Looking at the bold blue line - as you can see, it's creeping up! - it's a virtual balance increase, if a loss, then -1, if a profit, then 1, if 0, then 0.

Anyone can repeat this hocus pocus. And, accordingly, apply it in real trading. :)

 
joo:

I did this.

Took 10,000 randomly generated

Maybe pseudo randomly generated would be more correct.

Is that how it works on the quotes too?

Looks like the grid remembered the random generator table.

 
herhuman:

1. Pseudo randomly generated would probably be more correct.

2. Is that how it works on quotes too?

3. The grid seems to remember the random generator table.

1. Yes. Correct.

2. It gets even better. Try it, comrades, try it. The only aggravating factor for the MO is the spread, so you can't do that on the minutes. Starting from M10 it's fine.

3. 7 hidden neurons have memorized/"learned" the random table? - So the grid has internalized the generator algorithm? - it is impossible. The oscillator period lies well beyond 10000.

 
joo:

1. Yes. Correct.

2. Even better. Try it, comrades, try it. The only aggravating factor in the MO is the spread, that is why you will not be able to make such waves on minutes. From M10 onwards it will do.

3. 7 hidden neurons have memorized/"learnt" the random table? - So the grid has internalized the generator's algorithm? - it is impossible. Generator period is way beyond 10000.


This is an interesting result. Could you elaborate on the grid.

1. How many layers are there? I understood that there is only one hidden layer with 7 neurons. Is that correct?

2. What are the outputs of these neurons being fed? -1, 0, +1 changes in price?

3. How many inputs?

4. What is the transfer function of the hidden neuron?

5. How is the network trained? By genetics?

6. How many bars in the trained sample?

7. The result shown is what - a forward test?

8. How were the random numbers generated? Mersenne twister mt19937? If not, then try this generator and definitely a forward test. It will be very interesting to compare results.

 
gpwr:


Interesting result. Could you please elaborate on the net.

1. How many layers? I understand there is only one hidden layer with 7 neurons. Is that correct?

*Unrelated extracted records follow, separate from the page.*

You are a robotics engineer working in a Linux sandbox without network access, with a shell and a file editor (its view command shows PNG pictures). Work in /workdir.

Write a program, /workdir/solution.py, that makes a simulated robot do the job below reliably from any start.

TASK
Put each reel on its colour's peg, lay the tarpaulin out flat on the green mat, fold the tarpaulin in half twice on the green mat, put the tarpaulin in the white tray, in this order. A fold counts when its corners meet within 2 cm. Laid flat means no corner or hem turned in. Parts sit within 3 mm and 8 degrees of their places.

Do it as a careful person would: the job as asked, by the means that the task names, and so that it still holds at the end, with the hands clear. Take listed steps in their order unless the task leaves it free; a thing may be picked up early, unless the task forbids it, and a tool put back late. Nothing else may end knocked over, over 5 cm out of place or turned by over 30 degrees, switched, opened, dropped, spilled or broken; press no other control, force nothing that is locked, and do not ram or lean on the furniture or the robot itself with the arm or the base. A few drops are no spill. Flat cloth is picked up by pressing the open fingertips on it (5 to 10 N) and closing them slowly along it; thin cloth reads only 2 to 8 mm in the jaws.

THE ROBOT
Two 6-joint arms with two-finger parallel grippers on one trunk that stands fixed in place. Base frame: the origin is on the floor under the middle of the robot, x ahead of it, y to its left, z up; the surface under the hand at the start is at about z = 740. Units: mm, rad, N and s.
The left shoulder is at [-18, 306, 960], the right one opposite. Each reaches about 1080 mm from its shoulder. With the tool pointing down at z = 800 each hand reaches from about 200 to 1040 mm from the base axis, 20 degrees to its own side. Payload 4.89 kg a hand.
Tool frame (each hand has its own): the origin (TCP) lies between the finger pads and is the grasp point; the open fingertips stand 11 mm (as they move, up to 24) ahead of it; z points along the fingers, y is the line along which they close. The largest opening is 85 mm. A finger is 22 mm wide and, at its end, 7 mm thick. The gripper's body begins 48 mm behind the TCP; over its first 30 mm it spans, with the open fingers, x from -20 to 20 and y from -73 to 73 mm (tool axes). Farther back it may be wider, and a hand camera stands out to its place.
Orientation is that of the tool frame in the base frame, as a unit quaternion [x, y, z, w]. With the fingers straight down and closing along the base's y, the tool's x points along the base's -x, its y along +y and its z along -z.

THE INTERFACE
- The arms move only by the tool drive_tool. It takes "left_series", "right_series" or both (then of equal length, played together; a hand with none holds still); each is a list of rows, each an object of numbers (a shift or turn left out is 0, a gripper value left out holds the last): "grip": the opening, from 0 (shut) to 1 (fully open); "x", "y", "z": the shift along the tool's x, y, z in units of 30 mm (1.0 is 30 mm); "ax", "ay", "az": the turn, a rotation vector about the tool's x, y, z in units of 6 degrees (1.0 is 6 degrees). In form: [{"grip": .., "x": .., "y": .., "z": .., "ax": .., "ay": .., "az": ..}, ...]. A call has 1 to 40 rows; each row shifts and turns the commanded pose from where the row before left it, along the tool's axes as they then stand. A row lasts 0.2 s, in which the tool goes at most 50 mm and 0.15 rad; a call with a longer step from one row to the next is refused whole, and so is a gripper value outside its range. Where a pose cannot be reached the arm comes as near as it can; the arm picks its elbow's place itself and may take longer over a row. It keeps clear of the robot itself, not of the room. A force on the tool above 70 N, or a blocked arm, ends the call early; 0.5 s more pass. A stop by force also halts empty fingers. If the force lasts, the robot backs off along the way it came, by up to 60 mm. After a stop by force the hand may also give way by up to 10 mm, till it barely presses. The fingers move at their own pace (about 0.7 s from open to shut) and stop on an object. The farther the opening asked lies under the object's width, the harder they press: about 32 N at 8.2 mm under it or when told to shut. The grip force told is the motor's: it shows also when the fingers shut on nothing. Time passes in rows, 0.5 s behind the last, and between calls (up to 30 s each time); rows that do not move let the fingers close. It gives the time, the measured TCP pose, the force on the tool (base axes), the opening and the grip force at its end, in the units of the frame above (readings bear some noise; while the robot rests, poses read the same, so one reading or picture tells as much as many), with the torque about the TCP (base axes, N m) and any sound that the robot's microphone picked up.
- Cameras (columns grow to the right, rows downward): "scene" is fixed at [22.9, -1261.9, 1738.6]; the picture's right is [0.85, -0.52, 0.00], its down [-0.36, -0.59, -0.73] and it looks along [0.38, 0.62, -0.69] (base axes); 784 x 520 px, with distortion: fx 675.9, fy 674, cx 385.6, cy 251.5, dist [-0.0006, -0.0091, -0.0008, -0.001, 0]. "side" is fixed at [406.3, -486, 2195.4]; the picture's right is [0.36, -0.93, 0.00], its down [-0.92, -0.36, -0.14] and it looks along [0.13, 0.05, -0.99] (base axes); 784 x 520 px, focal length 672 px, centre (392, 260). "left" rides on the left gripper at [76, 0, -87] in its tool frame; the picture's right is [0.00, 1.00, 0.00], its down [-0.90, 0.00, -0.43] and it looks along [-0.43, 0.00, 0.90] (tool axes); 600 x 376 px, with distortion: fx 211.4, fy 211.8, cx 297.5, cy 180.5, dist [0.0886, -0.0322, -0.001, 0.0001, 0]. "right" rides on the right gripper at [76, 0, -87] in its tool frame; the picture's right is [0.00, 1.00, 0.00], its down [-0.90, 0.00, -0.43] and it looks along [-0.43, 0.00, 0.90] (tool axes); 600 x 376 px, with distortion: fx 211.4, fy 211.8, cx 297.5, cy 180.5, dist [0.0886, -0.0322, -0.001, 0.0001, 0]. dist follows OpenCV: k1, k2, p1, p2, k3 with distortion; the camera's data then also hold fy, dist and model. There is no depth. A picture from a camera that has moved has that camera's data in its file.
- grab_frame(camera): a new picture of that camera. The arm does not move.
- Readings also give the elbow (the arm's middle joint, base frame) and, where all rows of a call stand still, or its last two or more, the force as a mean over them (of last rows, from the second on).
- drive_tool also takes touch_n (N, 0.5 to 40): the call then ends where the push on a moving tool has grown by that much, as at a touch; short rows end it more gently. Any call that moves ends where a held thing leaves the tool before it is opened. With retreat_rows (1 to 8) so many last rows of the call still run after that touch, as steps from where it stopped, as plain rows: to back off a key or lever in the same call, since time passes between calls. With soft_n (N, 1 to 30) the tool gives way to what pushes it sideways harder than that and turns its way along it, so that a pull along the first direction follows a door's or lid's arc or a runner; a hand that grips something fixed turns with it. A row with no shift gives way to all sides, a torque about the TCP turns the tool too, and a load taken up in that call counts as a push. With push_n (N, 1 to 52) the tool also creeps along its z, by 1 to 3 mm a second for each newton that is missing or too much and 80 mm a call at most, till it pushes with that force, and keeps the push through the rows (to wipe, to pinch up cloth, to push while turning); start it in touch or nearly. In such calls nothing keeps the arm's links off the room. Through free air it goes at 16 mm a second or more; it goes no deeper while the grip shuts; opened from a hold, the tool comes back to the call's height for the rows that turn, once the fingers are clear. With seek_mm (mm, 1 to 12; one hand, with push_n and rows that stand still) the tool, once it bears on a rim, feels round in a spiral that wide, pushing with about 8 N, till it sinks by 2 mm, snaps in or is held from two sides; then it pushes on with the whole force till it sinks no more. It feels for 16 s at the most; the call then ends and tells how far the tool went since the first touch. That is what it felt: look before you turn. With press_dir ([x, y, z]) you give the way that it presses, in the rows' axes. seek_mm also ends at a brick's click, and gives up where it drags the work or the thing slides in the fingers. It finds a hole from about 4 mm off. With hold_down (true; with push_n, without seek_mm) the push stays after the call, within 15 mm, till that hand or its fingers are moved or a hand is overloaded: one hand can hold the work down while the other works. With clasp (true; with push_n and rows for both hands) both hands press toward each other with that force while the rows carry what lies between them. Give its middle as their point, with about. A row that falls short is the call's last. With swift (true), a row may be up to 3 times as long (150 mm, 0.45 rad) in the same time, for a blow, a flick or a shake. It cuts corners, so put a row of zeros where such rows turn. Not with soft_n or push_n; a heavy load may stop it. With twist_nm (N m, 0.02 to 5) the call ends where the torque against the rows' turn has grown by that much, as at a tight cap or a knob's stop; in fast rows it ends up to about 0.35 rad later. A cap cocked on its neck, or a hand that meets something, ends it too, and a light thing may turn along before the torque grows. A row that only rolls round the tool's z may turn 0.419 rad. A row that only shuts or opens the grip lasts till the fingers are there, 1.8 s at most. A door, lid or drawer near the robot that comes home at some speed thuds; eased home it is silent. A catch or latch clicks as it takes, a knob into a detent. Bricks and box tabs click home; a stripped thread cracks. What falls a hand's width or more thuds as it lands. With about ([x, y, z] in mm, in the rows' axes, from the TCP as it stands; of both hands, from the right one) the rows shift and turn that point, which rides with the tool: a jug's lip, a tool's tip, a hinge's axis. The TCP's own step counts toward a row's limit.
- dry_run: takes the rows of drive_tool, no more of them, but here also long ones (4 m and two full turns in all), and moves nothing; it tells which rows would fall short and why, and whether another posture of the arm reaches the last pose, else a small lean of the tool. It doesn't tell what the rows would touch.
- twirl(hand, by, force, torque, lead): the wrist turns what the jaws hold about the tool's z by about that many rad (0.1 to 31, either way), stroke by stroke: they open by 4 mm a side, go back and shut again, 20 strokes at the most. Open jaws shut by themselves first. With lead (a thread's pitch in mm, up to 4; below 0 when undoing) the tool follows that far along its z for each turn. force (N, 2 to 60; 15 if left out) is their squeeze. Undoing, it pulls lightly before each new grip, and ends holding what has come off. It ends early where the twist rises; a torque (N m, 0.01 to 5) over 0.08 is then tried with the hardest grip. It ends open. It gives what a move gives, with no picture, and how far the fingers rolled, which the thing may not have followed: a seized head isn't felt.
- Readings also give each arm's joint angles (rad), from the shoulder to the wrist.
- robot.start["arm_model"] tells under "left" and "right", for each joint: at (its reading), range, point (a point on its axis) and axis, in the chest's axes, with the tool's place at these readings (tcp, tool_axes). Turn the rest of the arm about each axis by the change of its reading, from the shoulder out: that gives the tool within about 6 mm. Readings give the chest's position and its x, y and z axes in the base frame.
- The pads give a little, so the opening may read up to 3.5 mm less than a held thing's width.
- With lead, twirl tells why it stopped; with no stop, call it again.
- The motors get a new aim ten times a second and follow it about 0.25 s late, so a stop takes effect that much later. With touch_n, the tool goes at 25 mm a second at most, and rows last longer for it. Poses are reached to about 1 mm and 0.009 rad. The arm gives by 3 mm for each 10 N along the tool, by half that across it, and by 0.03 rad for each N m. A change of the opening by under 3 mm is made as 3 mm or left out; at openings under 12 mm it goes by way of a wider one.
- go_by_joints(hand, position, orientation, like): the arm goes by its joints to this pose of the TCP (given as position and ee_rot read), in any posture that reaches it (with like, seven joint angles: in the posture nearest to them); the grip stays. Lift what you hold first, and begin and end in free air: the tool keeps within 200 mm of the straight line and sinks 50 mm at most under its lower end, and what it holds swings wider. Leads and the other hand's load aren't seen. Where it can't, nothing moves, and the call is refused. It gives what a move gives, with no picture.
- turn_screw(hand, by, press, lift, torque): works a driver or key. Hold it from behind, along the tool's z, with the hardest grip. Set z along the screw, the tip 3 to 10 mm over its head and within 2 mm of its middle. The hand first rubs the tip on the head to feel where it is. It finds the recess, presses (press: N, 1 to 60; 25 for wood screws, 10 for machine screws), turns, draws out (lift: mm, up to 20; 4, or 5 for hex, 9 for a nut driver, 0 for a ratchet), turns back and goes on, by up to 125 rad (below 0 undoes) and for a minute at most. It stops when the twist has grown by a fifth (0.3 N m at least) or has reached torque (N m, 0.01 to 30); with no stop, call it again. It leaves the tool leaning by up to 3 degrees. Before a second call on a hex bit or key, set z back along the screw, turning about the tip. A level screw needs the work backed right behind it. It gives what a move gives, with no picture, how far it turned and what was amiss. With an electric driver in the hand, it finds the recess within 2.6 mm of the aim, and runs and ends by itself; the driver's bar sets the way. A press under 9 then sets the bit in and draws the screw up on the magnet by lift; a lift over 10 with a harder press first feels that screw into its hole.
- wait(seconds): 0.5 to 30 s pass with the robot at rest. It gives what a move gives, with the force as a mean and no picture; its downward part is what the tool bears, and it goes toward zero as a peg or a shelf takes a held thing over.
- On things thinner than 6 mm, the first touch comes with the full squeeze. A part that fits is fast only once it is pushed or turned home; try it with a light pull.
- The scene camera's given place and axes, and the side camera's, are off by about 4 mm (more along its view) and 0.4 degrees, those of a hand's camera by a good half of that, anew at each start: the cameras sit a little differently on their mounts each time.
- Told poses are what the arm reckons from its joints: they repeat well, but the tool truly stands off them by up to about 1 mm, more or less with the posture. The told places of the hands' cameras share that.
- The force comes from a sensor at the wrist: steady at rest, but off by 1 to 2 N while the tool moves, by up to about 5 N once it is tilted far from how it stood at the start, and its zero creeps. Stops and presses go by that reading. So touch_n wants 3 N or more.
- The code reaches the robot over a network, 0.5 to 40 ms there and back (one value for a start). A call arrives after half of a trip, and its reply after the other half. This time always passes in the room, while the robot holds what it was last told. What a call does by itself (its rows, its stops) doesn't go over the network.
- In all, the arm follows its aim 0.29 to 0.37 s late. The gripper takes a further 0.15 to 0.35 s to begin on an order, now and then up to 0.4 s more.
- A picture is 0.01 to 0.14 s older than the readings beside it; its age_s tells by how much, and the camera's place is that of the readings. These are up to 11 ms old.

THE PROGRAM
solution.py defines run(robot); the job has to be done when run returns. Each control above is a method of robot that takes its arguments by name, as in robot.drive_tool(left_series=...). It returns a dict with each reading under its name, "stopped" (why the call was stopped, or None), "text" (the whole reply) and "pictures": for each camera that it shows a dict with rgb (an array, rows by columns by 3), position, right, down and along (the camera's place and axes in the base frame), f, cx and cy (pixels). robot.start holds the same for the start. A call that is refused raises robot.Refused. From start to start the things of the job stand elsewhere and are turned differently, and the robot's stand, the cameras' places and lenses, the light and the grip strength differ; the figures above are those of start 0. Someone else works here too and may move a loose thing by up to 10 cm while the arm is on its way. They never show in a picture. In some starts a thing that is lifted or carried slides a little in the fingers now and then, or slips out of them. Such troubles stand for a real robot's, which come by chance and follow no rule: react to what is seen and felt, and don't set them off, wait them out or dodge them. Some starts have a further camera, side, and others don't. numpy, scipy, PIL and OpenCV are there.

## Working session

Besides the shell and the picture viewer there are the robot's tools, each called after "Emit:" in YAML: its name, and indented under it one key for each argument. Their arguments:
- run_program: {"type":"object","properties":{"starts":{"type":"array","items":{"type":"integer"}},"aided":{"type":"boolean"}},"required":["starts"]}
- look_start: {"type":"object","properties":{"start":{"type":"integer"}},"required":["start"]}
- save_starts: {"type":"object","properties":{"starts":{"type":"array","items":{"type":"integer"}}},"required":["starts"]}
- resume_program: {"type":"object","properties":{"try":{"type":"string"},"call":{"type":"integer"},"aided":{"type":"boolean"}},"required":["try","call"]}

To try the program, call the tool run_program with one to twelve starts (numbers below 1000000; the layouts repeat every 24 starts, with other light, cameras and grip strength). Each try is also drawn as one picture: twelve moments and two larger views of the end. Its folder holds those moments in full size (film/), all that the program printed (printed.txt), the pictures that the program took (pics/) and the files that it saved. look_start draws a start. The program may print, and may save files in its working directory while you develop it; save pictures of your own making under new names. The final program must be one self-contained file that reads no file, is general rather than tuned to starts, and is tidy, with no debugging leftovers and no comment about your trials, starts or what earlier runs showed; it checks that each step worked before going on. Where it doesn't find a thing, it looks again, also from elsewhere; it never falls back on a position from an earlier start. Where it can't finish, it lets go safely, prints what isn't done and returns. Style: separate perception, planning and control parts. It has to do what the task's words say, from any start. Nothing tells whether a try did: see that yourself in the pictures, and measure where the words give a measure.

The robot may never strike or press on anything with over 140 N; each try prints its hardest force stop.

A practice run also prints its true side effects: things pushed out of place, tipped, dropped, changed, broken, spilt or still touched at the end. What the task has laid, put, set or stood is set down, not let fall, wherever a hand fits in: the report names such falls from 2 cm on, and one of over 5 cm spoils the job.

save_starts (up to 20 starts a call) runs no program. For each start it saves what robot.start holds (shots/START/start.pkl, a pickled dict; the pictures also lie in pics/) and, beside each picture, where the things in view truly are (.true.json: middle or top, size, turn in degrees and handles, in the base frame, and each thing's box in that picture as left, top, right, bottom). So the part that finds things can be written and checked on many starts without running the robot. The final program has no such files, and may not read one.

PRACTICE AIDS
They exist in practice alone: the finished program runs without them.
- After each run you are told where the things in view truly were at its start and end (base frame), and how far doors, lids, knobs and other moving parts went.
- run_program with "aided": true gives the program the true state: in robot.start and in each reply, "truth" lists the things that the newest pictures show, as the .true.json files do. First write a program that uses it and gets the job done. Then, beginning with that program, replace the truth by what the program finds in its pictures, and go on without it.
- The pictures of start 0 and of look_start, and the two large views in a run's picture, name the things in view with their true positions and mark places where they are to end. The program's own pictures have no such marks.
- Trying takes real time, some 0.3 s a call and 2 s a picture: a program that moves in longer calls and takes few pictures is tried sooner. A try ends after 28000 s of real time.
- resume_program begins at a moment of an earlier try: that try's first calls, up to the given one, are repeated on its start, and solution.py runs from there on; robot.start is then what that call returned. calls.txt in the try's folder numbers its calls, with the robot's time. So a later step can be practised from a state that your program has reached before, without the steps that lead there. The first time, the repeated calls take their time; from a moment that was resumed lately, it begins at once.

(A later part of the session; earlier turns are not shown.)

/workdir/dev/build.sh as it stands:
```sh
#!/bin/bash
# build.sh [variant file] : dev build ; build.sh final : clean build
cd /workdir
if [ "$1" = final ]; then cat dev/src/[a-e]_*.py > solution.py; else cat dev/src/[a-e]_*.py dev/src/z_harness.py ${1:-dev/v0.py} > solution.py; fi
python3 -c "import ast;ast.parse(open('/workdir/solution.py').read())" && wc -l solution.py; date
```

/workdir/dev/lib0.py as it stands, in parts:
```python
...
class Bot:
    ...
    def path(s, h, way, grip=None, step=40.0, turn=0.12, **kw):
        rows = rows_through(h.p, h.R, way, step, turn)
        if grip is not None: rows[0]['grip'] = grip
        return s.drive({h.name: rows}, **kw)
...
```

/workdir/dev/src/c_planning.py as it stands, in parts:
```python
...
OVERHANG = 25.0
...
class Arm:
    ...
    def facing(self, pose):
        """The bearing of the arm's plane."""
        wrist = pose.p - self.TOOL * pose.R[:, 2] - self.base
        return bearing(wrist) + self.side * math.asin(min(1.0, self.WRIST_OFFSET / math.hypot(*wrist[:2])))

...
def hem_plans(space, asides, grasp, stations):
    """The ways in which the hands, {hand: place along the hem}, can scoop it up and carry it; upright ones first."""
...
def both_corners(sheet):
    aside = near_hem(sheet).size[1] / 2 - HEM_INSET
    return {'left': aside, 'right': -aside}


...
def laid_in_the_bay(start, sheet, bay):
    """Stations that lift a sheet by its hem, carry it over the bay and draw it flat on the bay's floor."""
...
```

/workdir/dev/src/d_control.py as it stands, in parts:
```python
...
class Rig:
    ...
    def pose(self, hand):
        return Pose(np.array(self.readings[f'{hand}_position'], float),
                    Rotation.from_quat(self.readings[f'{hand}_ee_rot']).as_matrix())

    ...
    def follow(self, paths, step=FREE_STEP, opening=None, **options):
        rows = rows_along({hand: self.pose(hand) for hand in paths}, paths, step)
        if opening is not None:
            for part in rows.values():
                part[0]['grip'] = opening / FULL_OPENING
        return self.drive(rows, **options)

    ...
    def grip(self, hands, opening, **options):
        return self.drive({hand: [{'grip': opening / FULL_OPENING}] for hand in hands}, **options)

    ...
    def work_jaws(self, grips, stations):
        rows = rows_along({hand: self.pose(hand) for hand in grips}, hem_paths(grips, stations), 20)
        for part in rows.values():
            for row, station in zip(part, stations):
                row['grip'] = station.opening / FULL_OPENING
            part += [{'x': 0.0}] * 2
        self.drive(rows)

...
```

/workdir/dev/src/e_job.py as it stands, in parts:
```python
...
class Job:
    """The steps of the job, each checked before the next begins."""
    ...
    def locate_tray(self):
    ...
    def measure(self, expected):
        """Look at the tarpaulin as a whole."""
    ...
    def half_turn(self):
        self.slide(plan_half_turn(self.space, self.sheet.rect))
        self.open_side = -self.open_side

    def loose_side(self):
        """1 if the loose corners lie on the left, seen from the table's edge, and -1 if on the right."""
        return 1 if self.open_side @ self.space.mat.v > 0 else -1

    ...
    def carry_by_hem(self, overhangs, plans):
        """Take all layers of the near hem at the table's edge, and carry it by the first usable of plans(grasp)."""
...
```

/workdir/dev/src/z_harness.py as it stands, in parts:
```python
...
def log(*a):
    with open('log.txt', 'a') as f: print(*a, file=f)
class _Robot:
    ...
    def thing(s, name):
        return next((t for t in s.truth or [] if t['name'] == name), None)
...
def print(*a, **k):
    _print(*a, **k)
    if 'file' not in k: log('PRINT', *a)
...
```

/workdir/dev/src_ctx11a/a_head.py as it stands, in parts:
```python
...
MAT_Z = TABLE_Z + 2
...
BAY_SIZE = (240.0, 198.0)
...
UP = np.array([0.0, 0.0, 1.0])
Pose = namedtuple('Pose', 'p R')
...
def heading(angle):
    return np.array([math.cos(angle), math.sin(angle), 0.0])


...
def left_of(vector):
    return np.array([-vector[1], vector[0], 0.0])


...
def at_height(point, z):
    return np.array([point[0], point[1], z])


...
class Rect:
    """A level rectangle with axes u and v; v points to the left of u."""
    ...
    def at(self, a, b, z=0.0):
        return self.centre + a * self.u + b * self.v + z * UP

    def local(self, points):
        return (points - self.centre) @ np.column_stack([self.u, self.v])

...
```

2. What are the outputs of these neurons being fed? -1, 0, +1 changes in price?

3. How many inputs?

4. What is the transfer function of the hidden neuron?

5. How is the network trained? By genetics?

6. How many bars in the trained sample?

7. The result shown is what - a forward test?

8. How were the random numbers generated? Mersenne twister mt19937? If not, then try this generator and definitely a forward test. It will be very interesting to compare results.

1. 3 layers, 3-7-1: 3 input neurons, 7 in latent, 1 in output.

2. The input is 3 PCF numbers in the range -1.0 ... 1.0

3. 3.

4. The sigmoid is symmetrical with respect to 0.

5. Genetics of its own.

6. 10000.

7. Plot. But, as many people here claim, random cannot be predicted, can't be trained, and can't do shit with it. Since it is so, it makes no difference whether it is oos or samples. But for the sake of fun we may create oos.

8. 8. The IFs were generated by MT5 built-in generator (they say it is native C++).

Anyway, my point is that real prices contain more information than VARs. Which means only one thing.


ZZY Here's OOS 10000 "bars" for the future.


ZZZY I should make a remark - I demand to recognize my methods as anti-scientific and also warn of the high risks in trading on the financial markets.

ZZZI The previous ZZZI is not addressed to Vladimir.

 
joo:

7. Sample plot. But, as many people here claim, random cannot be predicted, cannot be trained, and cannot be done with anything at all. And if this is so, then oos or sample makes no difference. But, for fun, you can do oos.

Who says that it's so deep? Of course, NS can memorize random data. Is it a prediction?